What if physical constants were increased or decreased? (Probably related to this one, and probably should be CW.)
A very long time ago, I had the good fortune to read George Gamow's excellent series of Mr. Tompkins books. That introduced me to the idea of a world where the usual physical constants (e.g. the speed of light and Planck's constant) were changed such that "paradoxical" effects became apparent in the macroworld.
My memory is hazy now, but I do recall the concepts of relativity (e.g. dilation) becoming more pronounced when the speed of light is reduced to "human-sized" speeds.
In this vein, I ask this: assuming all other physical constants being fixed, what exactly can be expected to happen if (physical constant of your choice) is increased/or decreased?

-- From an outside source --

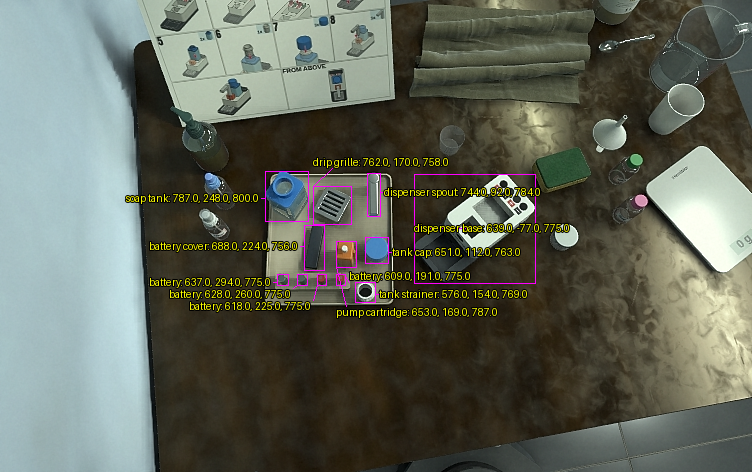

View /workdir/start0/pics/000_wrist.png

One physical constant per answer, please.
 A: See Smolin's book "The Life of the Cosmos", here and here, wherein he suggests common descent and Darwinian selection amongst multiverses for peturbed physical constants maximizing black hole formation in that universe.   His most recent paper on arxiv on this topic is http://arxiv.org/abs/hep-th/0612185, where he argues that this is still a live hypothesis, which has already survived several experimental tests.
A: Increasing the value of $\hbar$ significantly would be pretty interesting, as matter has a wavelength proportional to it.  Walking through a doorway might become a new experience as you get diffracted into a wall.  
However, this is all backwards thinking.  The physical constants calibrate our mathematical models of the universe, like $\lambda = h/p$, not the other way around.  So it is better to say that if you got diffracted every time you walked through a doorway, you would need a large $\hbar$ to model that.  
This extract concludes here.